But I didn't go. Seeing clearly the damage that I had done, I resisted what I knew was the correct course of action. I instead looked for another way to deal with the problem. I made a phone call to my ex-wife, an RN. She of course told me to go immediately to an emergency room. I responded by getting in my car and driving directly to Walgreens, on the hunt for some sort of magical burn cream that would allow me to bypass what was needed. As I paced the aisles of the pharmacy, I spotted an older, grandmotherly fellow shopper. She, I decided, would direct me to the magical product I sought. I approached my silver-haired saviour, thrust my damaged digits in her face, and asked her what I should do.

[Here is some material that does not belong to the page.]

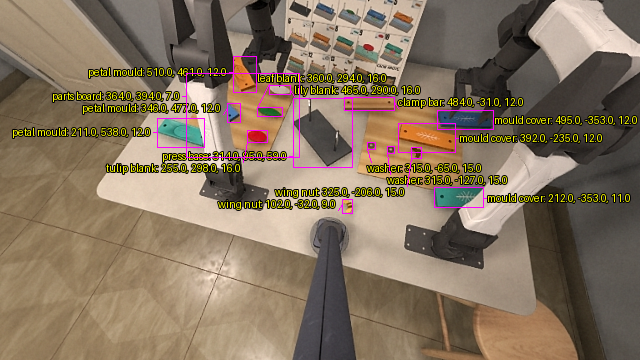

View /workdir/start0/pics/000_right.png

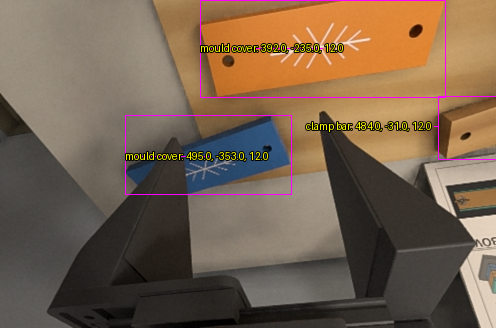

"Go to a goddamned emergency room."
Not the response I was looking for. I explained to her that I would prefer to treat this myself, and she walked me over to the first aid section, where we selected a product. As I walked away from her, she advised me once again that what I needed was an emergency room. Once home, I applied the miracle cure to my wounds. What had previously been a 7 on the 1 to 10 pain scale immediately shot up to a 46, and I washed the crap off, now almost crying from the pain. I paced my house, holding my wounded paw, considering my options. Called the ex again and told her what had happened. She once again advised me that I was a moron who needed to be in an emergency room. I got off the phone, unsatisfied with her answer. Now I really put some thought into it. Then it came to me.
I have to go to the emergency room.
As I drove myself to the nearest E.R., hand sticking out the window to cool in the frigid night air, I was sure it was now too late. Even though I had finally come to my senses, I knew I had done permanent damage to myself, and even the best efforts of the doctors would not be enough. I registered and took a seat in the waiting room next to a woman who had a javelin sticking out of her hear or something. Finally, they called my name, and I was seen by a doctor.

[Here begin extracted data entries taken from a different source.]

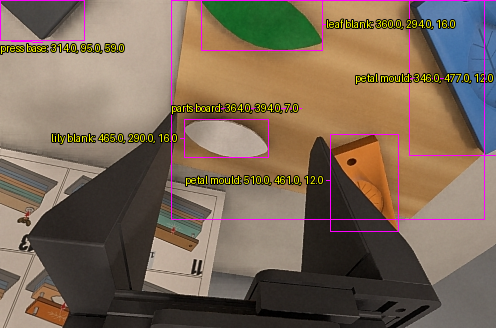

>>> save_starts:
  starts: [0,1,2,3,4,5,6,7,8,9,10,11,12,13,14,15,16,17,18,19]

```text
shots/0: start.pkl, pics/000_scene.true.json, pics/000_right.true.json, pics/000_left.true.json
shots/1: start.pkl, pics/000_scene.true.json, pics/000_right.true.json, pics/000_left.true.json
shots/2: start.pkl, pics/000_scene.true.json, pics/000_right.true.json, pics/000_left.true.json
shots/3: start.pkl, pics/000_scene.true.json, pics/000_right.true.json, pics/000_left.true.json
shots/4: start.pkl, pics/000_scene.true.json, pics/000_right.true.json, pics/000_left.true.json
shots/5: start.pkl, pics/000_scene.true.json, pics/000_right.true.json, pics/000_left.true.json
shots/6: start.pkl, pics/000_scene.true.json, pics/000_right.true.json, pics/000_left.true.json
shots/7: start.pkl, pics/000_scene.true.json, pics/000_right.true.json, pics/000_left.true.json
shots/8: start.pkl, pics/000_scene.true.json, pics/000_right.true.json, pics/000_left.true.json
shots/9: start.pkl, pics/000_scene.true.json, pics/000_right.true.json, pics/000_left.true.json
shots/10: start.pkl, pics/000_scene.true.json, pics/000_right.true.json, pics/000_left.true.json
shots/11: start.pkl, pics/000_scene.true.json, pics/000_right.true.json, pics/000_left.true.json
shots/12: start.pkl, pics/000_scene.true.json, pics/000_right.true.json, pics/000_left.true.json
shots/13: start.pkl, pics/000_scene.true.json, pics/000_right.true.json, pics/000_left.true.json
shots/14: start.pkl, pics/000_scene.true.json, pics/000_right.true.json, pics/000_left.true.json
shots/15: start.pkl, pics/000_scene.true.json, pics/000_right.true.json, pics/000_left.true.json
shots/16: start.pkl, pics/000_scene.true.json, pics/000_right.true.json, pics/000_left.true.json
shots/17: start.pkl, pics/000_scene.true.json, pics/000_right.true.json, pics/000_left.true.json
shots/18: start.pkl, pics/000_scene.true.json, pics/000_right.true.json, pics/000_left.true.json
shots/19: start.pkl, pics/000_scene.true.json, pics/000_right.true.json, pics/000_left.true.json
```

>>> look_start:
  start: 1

In remarkably short order, they had managed my pain, treated my burns and dressed the wounds.
Today, as I reflect on the events of last night, there are messages that jump out at me.
1) Don't play with fire - - - You really WILL get burned.
2) My refusal to do what needed to be done had resulted in unneccessary pain, but as soon as I committed to the needed course of action, the problem was solved. Sometimes we see what we need to do, and for reasons that only make sense to ourselves, we resist. I have to correct this in all areas of my life, and not wait until it could be too late to repair the damage done. Go with the gut. Do what needs to be done.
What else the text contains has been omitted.